Luke Linder – one of three Linders on the Dolphins, alongside Frank (Grade 10) and Joe (Grade 8) – was almost single-handedly keeping his squad in it, alternating tough fadeaways with physical drives to the rim. But MEI continued to control matters, and owned a 41-32 cushion after a Gabe Vig steal-and-score to end the half.

The Eagles stretched the lead to 46-34 after Jared Hueberts drained a three early in the third, but Luke Linder took over the game at that juncture. He racked up 18 points in the frame – many of them in transition – as the Dolphins surged ahead for the first time since the first quarter.

MEI led 70-69 after a Vig transition layup with 4:46 left in regulation, but Luke Linder responded with four straight points to put his team back in front.

The Eagles continued to push, and cut the deficit to 77-76 after a Vig trey, and they got a stop on the next Dolphin possession. Vig tried to split a double team to get to the rim, but Dover Bay put the clamps on and took the ball away, leading to an and-one layup at the other end for Callum Walker. The Dolphins saw the game out from there.

“We just reminded them of our fitness,” Dover Bay head coach Darren Seaman said afterward, reflecting on what he told his team when the game seemed to be slipping away in the third quarter. “We grind, and we’re so fit that in those situations, we tell them just to hang in there and rely on your hard work, and just believe.

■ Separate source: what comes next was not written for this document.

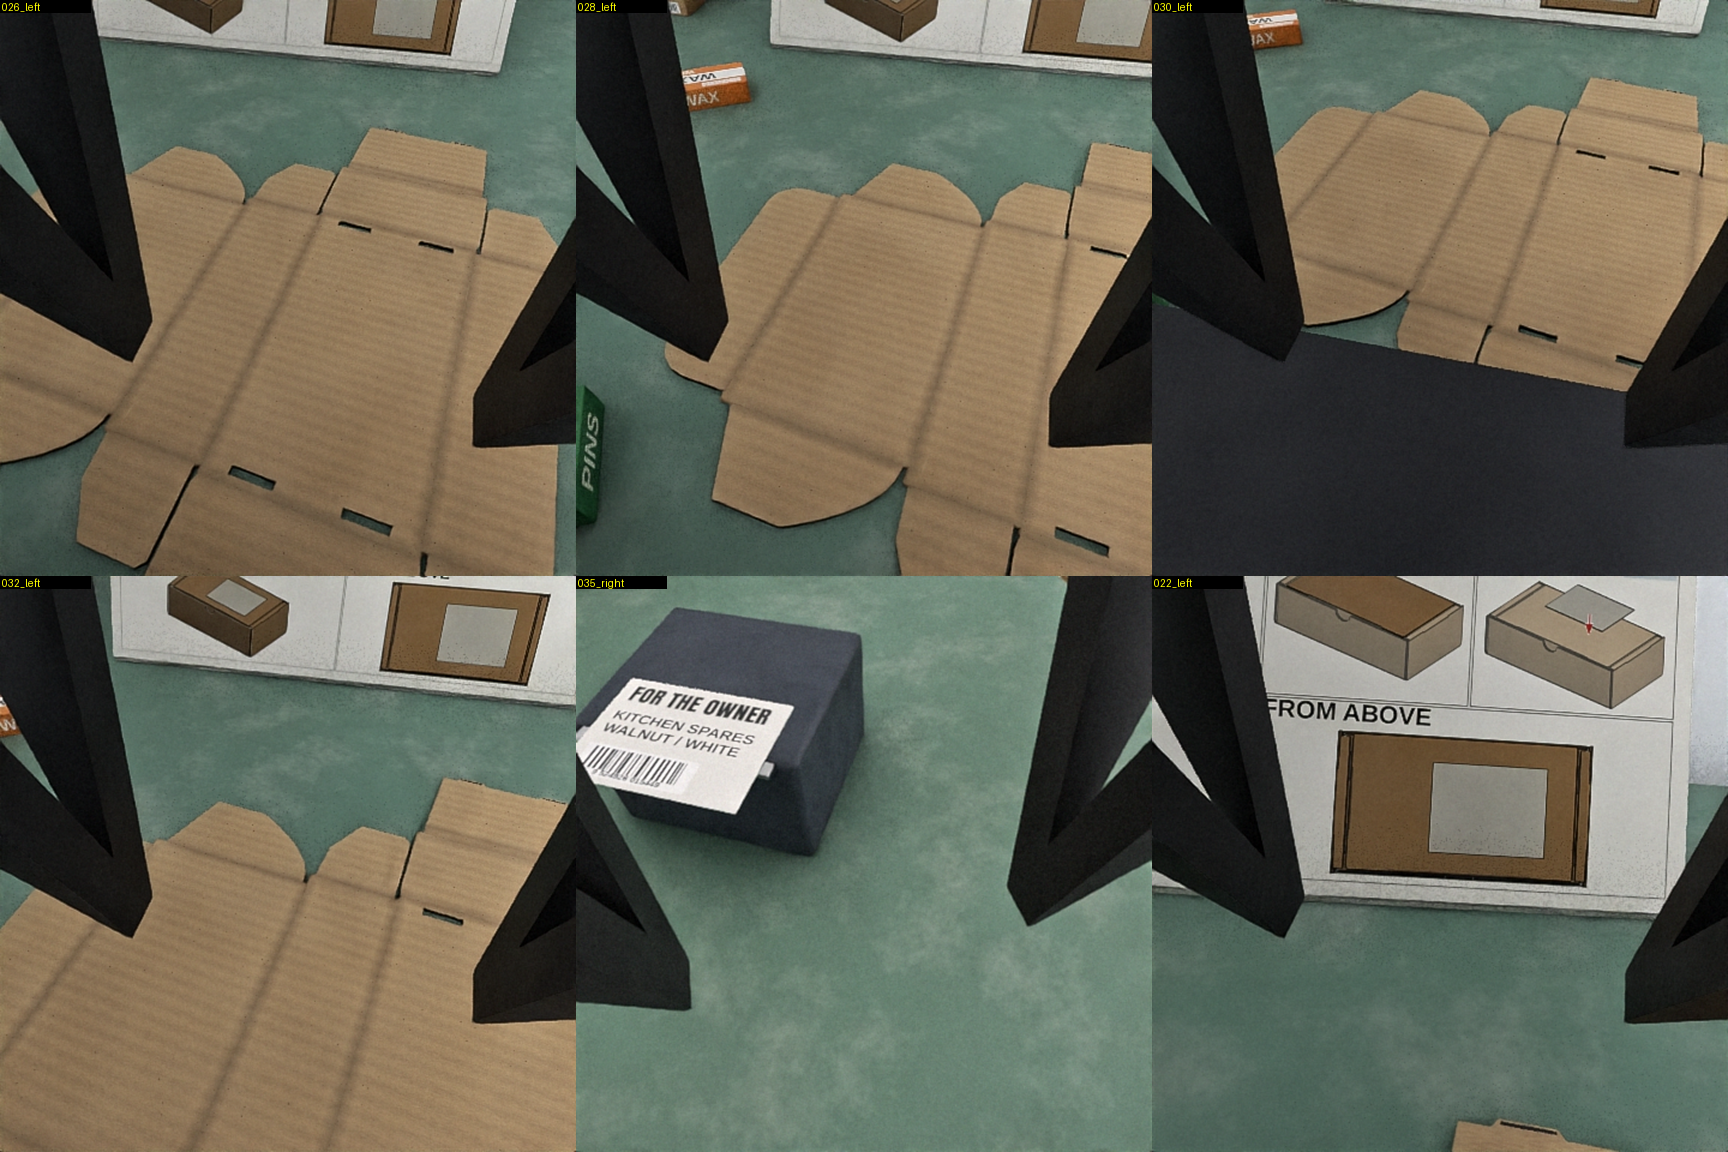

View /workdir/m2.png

“We let the gamers game today, and Luke just showed up and did his thing. What else can I say, right? We rely on that sometimes, and today it worked.”

Vig finished with 23 points for the Eagles, and senior forward Young (17 points) and Grade 11 point guard Ben Brandsma (16 points) both had a tremendous performances in defeat. Tatlock, MEI’s outstanding Grade 10 centre, spent much of the night in foul trouble and was limited to 12 points, all in the first half. 

Frank Linder, with 10 points, joined his older brother as the Dolphins’ only double-digit scorers.

“I was just playing my game – I just go as hard as I can every possession,” Luke Linder summarized.

“First half, that’s what my team needed. We weren’t scoring, and they needed me to step up on offence and keep us in the game until everyone else got going.”


St. Patricks Celtics Kaden Carrion soars to the goal against North Vancouver’s Argyle Pipers during Day 2 action at the B.C. senior boys high school basketball championships. (Photo by Blair Shier property of Vancouver Sports Pictures 2023. All Rights Reserved)

STORY BY DAN KINVIG (Special for Varsity Letters)


LANGLEY — The St. Patrick Celtics aren’t yet firing on all cylinders defensively, the way Nap Santos knows they can.

A few glimpses of their swarming, ballhawking, transition-offence-igniting potential, though, were enough on Thursday to allow the Celtics to survive a quarter-final test from the gritty Argyle Pipers and advance to the Triple-A Final Four by an 89-70 score.

“We’ve got a lot of things to focus on – I don’t think we played a great defensive game,” Santos, the Celtics’ head coach, analyzed afterward. 

“Offence will always take care of itself – we’ve worked really hard with that. 

“It was more of a focus on boxing out, loose balls, trying to get those boards.”

Both St. Patrick and Argyle had outstanding fan support at the LEC’s Centre Court, and the energy in the gym shifted in the first quarter as the Pipers, after going down 12-6 early, reeled off a 9-0 run to let the defending champion Celtics know they were in a game. Seniors Gavin Archer and Carl Spat did all the scoring during that stretch, scoring nine and six points, respectively, in the first quarter.

What happened next, we’ll call a Green Wave – defensive stops ignited transition opportunities for the Celtics, who responded with a 16-0 run of their own bridging the first and second quarters.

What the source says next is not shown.